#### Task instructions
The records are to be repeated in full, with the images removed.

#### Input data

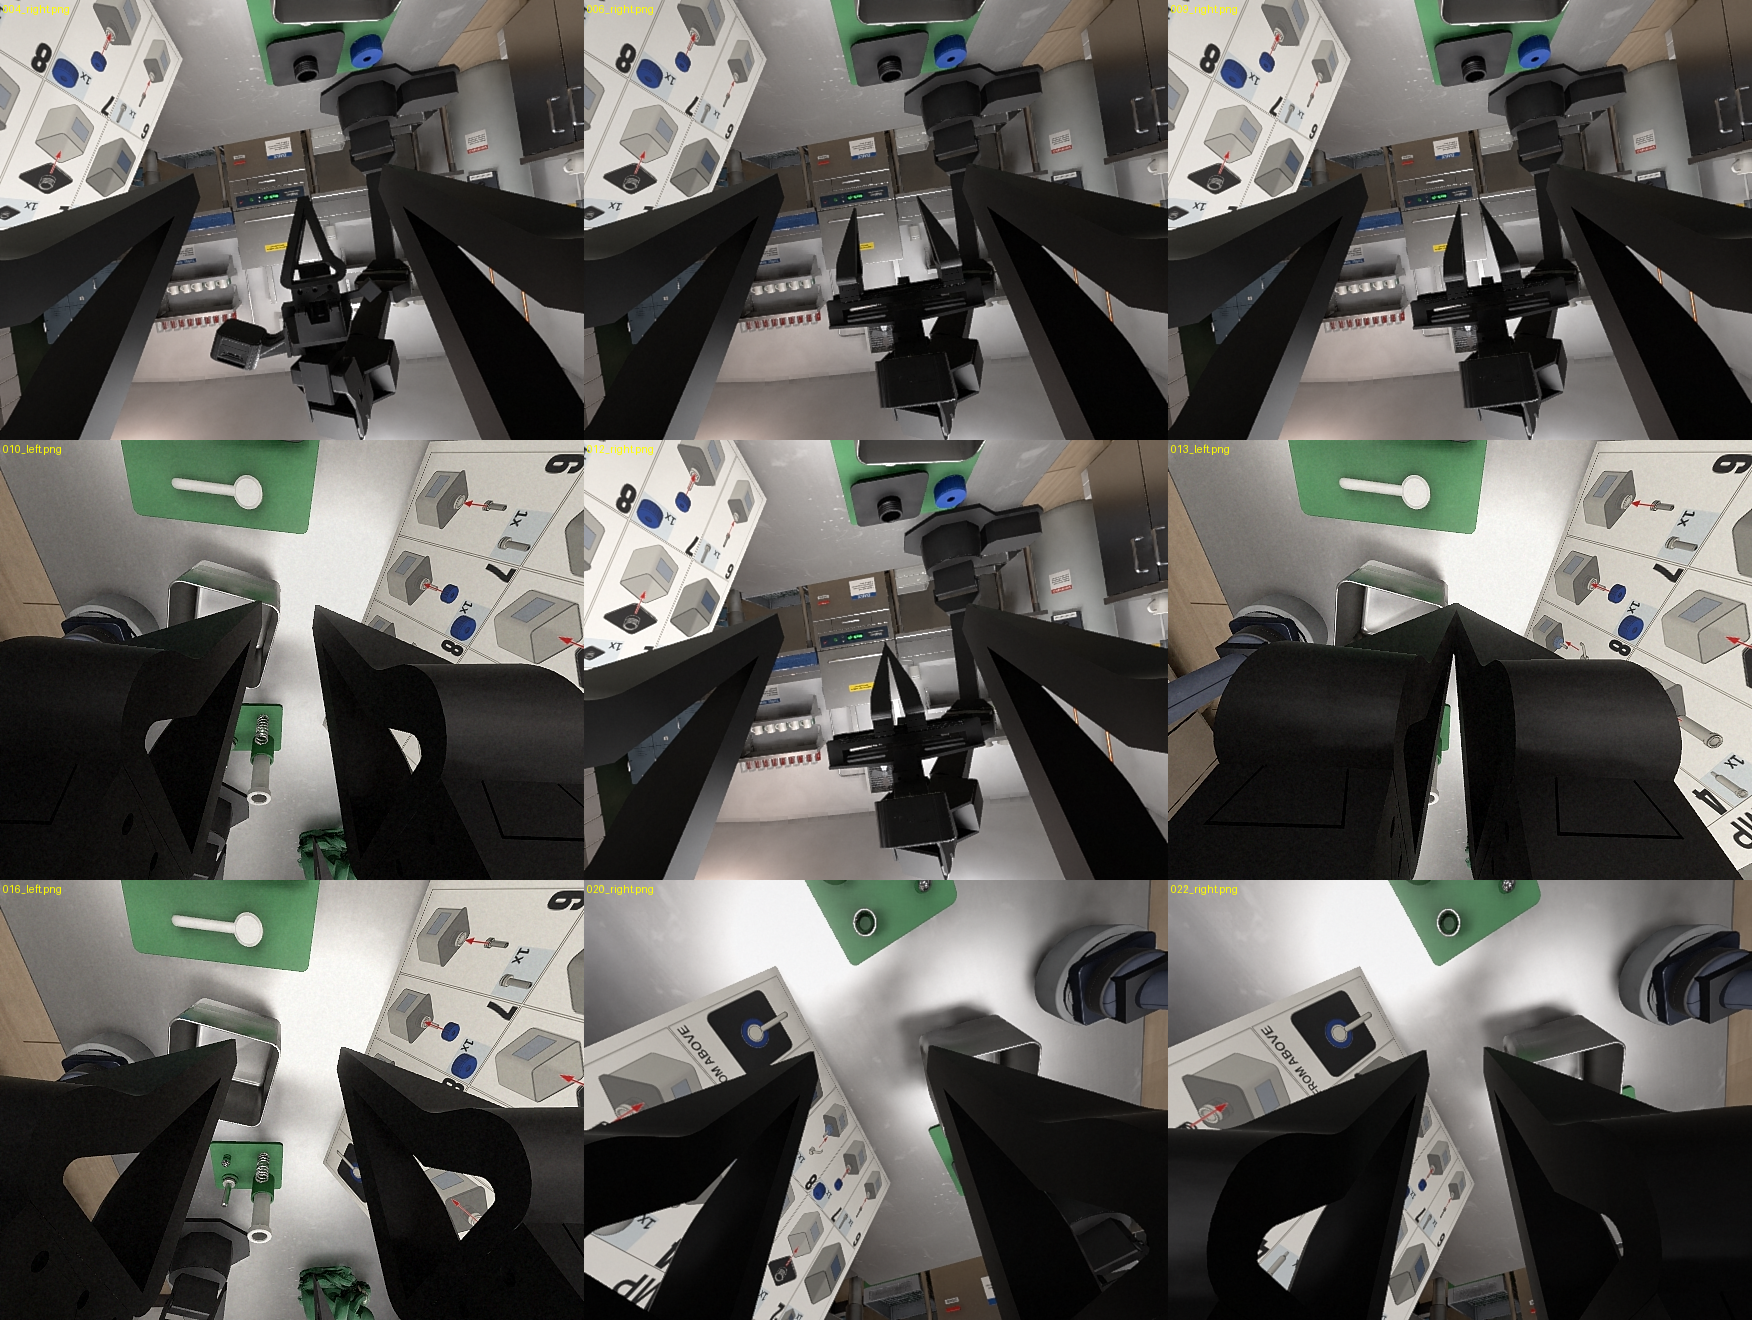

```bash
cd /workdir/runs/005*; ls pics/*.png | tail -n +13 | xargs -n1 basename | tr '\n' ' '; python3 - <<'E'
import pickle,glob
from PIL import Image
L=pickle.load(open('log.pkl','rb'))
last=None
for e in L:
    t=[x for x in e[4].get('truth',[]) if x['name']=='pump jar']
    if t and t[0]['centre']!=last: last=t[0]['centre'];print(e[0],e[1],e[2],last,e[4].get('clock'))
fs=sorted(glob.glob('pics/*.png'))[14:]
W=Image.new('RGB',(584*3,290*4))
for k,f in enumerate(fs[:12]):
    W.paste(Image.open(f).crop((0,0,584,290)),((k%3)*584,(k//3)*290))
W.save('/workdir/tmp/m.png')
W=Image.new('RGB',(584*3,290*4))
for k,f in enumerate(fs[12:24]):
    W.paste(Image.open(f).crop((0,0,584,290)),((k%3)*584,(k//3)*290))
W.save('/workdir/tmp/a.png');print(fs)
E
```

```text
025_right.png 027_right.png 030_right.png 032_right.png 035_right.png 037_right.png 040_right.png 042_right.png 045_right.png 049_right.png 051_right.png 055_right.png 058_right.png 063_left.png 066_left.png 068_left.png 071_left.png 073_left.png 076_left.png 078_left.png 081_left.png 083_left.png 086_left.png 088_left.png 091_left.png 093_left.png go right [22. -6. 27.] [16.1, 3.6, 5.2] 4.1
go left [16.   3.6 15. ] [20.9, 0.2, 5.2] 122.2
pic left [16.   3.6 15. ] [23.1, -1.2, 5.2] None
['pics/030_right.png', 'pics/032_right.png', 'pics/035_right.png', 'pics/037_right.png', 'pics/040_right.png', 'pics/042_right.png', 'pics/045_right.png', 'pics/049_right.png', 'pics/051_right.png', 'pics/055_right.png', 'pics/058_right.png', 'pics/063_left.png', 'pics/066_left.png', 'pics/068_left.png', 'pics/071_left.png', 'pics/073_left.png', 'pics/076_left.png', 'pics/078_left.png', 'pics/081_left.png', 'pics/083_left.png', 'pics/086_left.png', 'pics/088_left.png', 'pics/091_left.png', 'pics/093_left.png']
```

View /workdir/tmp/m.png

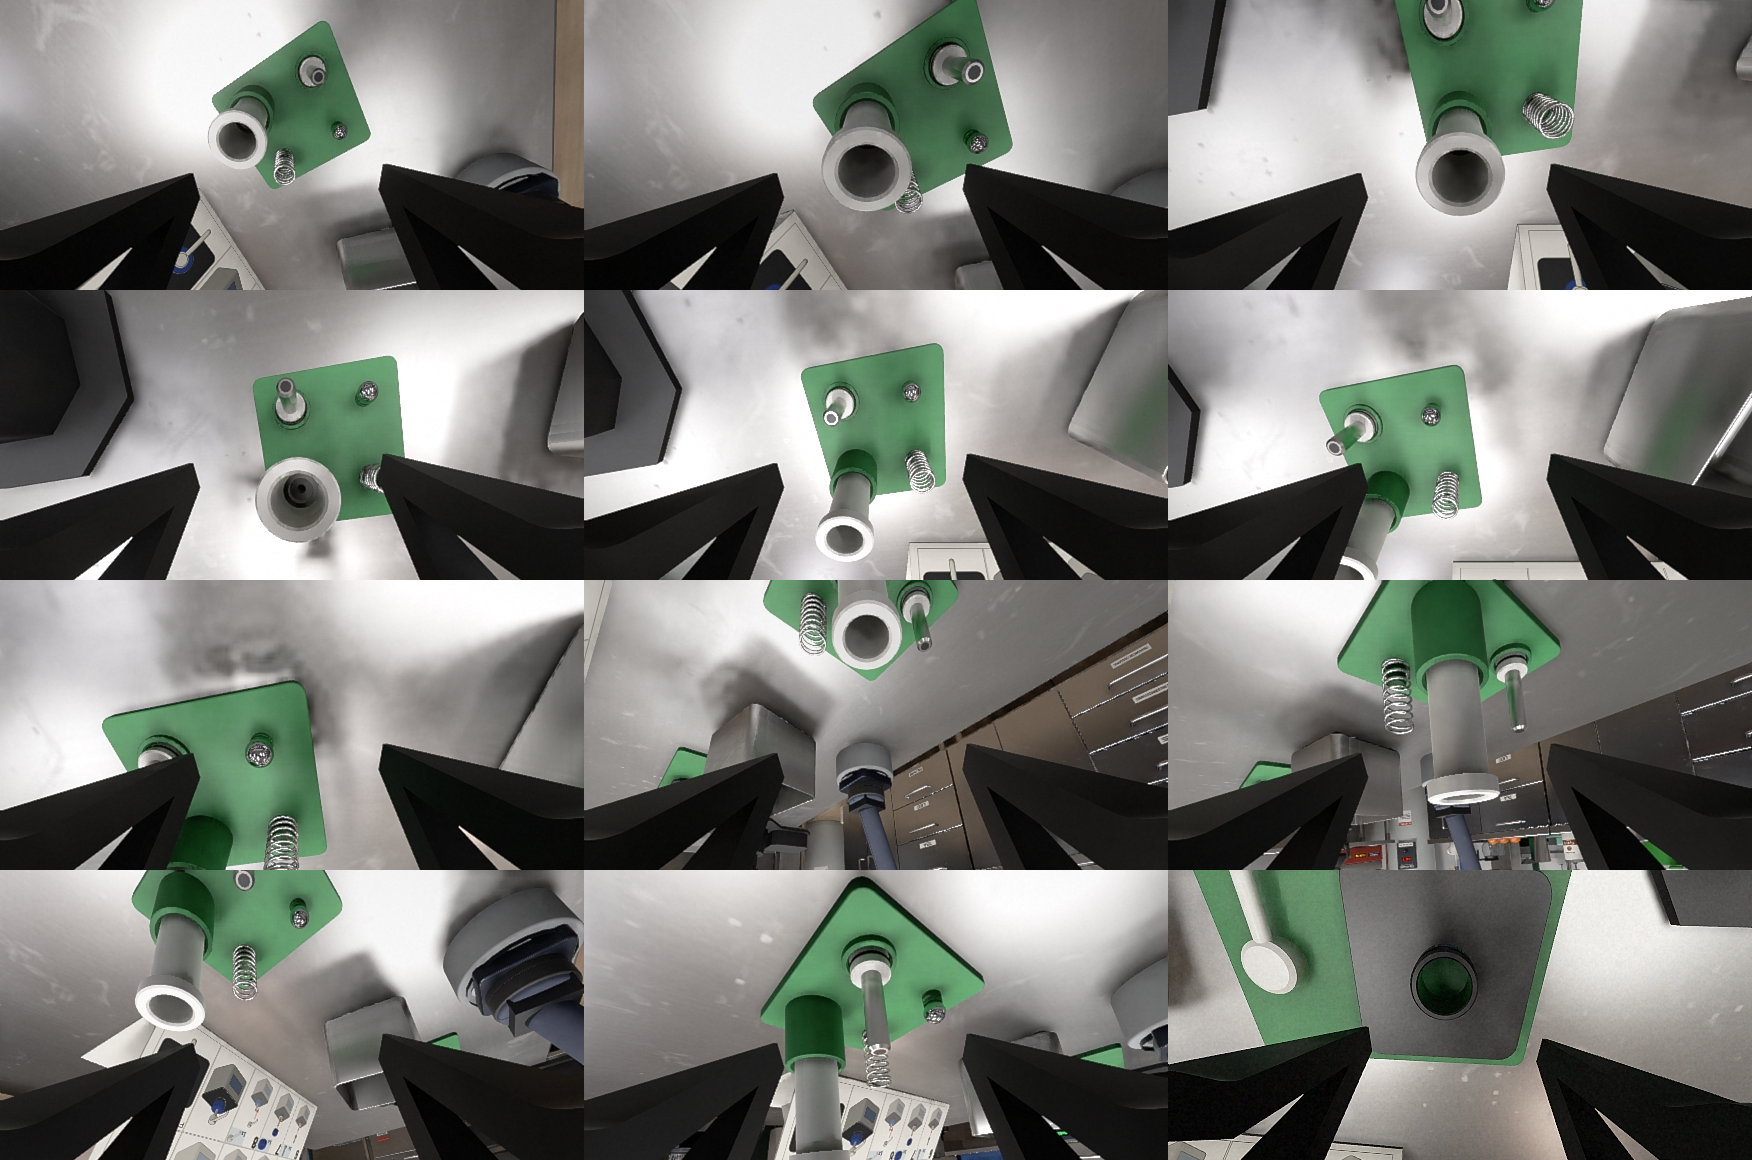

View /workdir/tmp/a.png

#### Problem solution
```bash
cd /workdir/runs/005*; ls pics/*.png | tail -n +13 | xargs -n1 basename | tr '\n' ' '; python3 - <<'E'
import pickle,glob
from PIL import Image
L=pickle.load(open('log.pkl','rb'))
last=None
for e in L:
    t=[x for x in e[4].get('truth',[]) if x['name']=='pump jar']
    if t and t[0]['centre']!=last: last=t[0]['centre'];print(e[0],e[1],e[2],last,e[4].get('clock'))
fs=sorted(glob.glob('pics/*.png'))[14:]
W=Image.new('RGB',(584*3,290*4))
for k,f in enumerate(fs[:12]):
    W.paste(Image.open(f).crop((0,0,584,290)),((k%3)*584,(k//3)*290))
W.save('/workdir/tmp/m.png')
W=Image.new('RGB',(584*3,290*4))
for k,f in enumerate(fs[12:24]):
    W.paste(Image.open(f).crop((0,0,584,290)),((k%3)*584,(k//3)*290))
W.save('/workdir/tmp/a.png');print(fs)
E
```

```text
025_right.png 027_right.png 030_right.png 032_right.png 035_right.png 037_right.png 040_right.png 042_right.png 045_right.png 049_right.png 051_right.png 055_right.png 058_right.png 063_left.png 066_left.png 068_left.png 071_left.png 073_left.png 076_left.png 078_left.png 081_left.png 083_left.png 086_left.png 088_left.png 091_left.png 093_left.png go right [22. -6. 27.] [16.1, 3.6, 5.2] 4.1
go left [16.   3.6 15. ] [20.9, 0.2, 5.2] 122.2
pic left [16.   3.6 15. ] [23.1, -1.2, 5.2] None
['pics/030_right.png', 'pics/032_right.png', 'pics/035_right.png', 'pics/037_right.png', 'pics/040_right.png', 'pics/042_right.png', 'pics/045_right.png', 'pics/049_right.png', 'pics/051_right.png', 'pics/055_right.png', 'pics/058_right.png', 'pics/063_left.png', 'pics/066_left.png', 'pics/068_left.png', 'pics/071_left.png', 'pics/073_left.png', 'pics/076_left.png', 'pics/078_left.png', 'pics/081_left.png', 'pics/083_left.png', 'pics/086_left.png', 'pics/088_left.png', 'pics/091_left.png', 'pics/093_left.png']
```

View /workdir/tmp/m.png


View /workdir/tmp/a.png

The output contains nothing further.